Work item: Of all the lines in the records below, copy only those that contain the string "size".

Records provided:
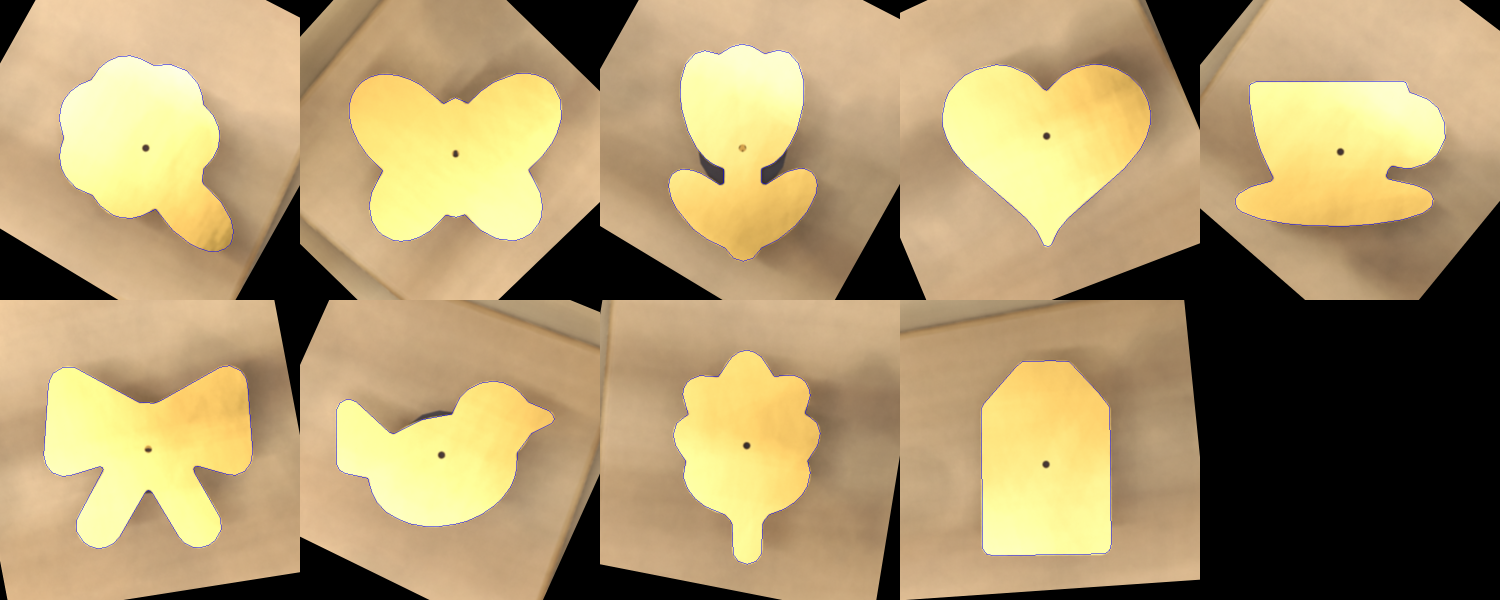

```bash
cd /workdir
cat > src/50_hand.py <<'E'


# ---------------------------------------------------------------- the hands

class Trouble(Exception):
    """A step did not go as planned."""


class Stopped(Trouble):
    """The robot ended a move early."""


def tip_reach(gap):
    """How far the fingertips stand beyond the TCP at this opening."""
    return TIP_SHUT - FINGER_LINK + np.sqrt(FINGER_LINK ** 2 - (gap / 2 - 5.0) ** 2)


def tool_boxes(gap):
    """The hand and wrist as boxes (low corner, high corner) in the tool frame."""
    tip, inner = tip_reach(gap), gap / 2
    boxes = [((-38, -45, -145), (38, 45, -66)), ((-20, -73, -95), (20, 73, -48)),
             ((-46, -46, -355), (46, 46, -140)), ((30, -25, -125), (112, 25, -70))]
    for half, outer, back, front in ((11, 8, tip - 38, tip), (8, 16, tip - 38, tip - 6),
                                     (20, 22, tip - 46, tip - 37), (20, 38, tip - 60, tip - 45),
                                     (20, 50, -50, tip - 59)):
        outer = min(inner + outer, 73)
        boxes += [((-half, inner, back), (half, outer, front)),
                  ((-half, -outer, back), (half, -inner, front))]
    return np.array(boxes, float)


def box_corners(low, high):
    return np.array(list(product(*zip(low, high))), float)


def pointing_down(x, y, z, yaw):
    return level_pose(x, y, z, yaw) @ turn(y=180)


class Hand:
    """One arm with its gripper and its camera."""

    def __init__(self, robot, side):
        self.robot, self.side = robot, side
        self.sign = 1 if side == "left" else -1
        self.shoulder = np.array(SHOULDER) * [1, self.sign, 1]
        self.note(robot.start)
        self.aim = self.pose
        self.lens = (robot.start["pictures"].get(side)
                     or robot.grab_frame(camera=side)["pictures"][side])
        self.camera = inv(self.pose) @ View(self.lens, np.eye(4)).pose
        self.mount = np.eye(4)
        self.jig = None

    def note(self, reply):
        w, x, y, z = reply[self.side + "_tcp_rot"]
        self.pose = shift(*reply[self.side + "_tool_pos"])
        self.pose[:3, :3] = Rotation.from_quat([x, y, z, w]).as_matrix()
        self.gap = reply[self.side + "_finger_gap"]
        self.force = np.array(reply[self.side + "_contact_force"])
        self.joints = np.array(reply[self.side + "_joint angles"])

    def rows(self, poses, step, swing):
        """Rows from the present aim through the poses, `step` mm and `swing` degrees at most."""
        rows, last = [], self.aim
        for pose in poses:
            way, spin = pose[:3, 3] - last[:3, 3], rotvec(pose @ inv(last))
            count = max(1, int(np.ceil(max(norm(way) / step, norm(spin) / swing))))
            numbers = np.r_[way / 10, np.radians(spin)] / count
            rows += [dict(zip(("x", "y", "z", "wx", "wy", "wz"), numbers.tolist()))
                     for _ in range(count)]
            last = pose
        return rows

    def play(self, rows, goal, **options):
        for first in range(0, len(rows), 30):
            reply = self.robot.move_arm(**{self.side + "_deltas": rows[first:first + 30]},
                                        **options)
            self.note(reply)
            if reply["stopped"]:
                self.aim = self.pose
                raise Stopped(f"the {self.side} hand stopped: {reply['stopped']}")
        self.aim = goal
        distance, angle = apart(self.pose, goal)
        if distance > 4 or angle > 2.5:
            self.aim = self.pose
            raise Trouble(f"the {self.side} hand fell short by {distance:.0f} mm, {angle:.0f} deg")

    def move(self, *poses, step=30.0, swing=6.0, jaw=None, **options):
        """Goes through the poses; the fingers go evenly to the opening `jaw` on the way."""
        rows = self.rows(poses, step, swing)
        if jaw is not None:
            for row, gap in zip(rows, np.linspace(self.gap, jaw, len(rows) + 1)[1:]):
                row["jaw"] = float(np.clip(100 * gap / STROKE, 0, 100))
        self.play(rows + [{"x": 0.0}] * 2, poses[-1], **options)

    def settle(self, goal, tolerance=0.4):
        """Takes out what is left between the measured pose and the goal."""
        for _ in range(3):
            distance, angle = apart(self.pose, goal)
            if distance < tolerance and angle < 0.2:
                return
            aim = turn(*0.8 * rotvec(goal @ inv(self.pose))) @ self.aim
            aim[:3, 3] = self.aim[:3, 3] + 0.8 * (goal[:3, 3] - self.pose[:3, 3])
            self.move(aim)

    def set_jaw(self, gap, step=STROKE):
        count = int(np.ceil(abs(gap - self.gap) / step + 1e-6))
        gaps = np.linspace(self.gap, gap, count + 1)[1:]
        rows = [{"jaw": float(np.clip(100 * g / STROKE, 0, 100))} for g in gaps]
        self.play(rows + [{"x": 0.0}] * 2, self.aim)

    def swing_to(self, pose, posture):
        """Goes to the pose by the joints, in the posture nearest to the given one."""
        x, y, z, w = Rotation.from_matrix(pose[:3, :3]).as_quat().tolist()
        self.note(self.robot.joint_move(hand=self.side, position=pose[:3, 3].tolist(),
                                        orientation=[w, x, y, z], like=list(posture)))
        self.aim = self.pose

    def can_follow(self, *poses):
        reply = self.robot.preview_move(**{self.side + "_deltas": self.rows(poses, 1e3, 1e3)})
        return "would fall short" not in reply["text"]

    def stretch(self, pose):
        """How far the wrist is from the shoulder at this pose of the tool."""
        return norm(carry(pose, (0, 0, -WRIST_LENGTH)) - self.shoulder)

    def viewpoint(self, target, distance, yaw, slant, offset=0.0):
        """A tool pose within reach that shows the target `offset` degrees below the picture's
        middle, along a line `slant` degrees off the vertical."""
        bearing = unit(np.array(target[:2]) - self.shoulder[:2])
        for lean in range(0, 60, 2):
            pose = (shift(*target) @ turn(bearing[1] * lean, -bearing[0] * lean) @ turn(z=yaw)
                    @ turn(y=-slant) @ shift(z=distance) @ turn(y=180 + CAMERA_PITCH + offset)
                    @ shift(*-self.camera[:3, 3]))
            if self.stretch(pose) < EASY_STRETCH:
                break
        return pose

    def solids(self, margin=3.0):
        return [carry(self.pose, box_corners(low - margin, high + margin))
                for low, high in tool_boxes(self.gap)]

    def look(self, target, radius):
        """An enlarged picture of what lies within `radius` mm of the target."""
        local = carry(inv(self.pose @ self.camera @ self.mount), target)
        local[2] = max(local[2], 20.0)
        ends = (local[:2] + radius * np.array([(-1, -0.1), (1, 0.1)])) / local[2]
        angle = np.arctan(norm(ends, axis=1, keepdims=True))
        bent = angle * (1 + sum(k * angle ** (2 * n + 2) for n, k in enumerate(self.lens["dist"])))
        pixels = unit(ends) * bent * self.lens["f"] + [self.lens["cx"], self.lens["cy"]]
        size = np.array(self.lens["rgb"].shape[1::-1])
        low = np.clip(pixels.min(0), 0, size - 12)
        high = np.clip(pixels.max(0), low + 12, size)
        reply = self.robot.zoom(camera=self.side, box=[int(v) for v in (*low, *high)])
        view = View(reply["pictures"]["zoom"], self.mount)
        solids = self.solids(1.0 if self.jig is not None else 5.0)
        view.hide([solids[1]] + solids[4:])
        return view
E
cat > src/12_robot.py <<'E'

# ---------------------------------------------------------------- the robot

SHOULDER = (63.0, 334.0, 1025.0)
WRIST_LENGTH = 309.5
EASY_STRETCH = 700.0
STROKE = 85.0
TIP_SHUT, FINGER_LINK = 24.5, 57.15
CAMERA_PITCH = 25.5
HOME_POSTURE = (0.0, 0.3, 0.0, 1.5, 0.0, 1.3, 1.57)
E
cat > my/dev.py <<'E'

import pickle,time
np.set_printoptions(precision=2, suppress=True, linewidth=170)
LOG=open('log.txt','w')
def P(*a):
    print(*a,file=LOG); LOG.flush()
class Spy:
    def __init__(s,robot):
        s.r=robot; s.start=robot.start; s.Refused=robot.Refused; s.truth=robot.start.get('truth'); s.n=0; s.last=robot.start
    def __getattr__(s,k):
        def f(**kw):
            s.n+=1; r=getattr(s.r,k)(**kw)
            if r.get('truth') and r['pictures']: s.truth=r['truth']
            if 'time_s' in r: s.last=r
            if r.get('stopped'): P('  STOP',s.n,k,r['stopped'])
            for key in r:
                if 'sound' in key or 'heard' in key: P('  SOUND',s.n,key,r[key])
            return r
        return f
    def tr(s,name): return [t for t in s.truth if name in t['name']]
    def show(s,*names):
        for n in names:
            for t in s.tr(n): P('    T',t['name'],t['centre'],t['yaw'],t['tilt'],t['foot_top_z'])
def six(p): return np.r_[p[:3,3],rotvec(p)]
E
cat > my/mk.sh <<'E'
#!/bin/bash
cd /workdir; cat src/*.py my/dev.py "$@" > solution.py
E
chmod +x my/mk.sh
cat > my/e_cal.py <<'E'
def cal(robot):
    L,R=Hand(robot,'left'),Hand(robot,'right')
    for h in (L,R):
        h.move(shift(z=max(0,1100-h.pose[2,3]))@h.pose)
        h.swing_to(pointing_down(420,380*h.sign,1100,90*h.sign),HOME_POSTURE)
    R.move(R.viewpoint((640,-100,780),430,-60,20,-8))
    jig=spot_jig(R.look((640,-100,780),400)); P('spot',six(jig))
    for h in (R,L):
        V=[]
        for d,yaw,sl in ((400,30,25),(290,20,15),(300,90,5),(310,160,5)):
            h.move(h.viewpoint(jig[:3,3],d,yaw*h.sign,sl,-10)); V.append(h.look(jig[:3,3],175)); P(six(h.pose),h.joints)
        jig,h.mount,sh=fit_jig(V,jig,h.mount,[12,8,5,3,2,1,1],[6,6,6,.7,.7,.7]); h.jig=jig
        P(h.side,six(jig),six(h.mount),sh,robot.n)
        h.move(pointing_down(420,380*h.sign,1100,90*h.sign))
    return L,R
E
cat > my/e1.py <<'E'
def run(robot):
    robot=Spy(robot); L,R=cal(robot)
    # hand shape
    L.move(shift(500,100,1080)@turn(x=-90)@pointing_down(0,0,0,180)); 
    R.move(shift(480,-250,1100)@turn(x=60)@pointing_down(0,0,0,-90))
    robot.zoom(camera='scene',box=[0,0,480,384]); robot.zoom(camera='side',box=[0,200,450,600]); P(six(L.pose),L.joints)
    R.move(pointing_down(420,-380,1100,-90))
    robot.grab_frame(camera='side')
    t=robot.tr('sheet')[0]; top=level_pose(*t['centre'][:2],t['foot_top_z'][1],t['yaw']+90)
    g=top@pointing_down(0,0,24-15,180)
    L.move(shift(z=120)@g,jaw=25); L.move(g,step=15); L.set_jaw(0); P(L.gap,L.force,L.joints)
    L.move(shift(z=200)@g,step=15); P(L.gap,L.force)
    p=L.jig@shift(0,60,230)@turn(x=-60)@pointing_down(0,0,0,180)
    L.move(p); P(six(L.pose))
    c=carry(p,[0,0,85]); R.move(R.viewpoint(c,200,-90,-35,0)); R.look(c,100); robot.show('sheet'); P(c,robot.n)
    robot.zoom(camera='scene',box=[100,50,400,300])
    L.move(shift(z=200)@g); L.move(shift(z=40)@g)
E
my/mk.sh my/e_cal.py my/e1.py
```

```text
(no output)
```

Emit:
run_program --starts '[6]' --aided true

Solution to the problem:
        size = np.array(self.lens["rgb"].shape[1::-1])
        low = np.clip(pixels.min(0), 0, size - 12)
        high = np.clip(pixels.max(0), low + 12, size)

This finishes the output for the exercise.